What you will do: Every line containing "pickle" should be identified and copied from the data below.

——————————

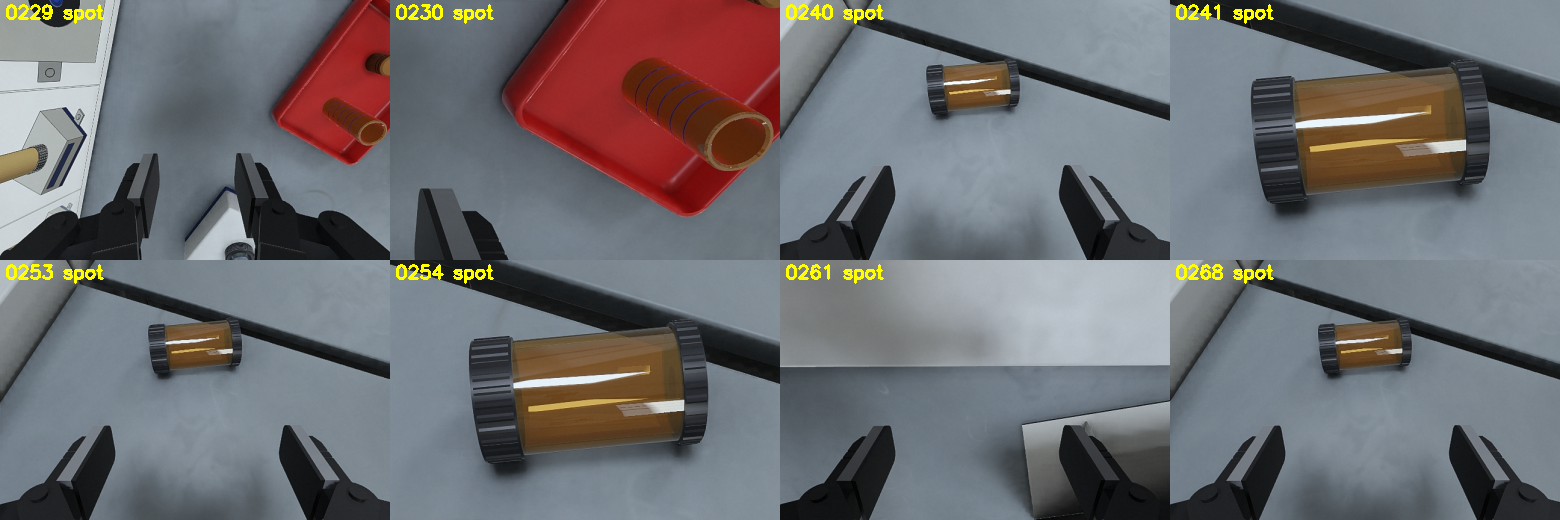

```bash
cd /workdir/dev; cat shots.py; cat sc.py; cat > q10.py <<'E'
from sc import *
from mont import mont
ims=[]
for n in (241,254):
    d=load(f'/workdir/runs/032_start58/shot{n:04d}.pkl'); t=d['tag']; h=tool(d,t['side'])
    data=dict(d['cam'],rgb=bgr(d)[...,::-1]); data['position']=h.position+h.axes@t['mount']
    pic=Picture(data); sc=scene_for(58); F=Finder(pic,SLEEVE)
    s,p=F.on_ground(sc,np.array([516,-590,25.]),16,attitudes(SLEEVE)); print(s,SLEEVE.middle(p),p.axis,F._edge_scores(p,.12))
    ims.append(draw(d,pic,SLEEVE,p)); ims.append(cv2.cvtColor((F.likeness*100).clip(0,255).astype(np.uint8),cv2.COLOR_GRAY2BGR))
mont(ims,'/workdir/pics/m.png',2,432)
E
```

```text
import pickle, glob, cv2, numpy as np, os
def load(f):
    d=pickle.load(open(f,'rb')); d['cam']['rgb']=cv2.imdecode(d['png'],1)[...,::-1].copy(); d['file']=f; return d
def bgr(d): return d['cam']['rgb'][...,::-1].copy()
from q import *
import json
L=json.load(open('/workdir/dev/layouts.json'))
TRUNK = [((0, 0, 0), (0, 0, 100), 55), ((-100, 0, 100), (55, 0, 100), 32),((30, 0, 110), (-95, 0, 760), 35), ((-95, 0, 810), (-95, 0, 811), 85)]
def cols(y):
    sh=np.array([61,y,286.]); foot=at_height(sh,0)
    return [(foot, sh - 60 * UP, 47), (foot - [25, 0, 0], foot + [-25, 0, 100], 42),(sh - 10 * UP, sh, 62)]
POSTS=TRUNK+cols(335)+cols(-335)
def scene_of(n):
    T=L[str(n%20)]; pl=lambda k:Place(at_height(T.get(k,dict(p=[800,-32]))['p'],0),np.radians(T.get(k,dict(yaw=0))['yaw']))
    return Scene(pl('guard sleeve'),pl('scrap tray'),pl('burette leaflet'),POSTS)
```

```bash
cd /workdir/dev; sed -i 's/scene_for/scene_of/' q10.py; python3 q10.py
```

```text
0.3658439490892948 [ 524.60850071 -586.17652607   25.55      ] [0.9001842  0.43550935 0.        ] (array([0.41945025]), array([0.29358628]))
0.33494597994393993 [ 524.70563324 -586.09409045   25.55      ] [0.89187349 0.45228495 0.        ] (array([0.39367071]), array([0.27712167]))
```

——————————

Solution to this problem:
import pickle, glob, cv2, numpy as np, os
    d=pickle.load(open(f,'rb')); d['cam']['rgb']=cv2.imdecode(d['png'],1)[...,::-1].copy(); d['file']=f; return d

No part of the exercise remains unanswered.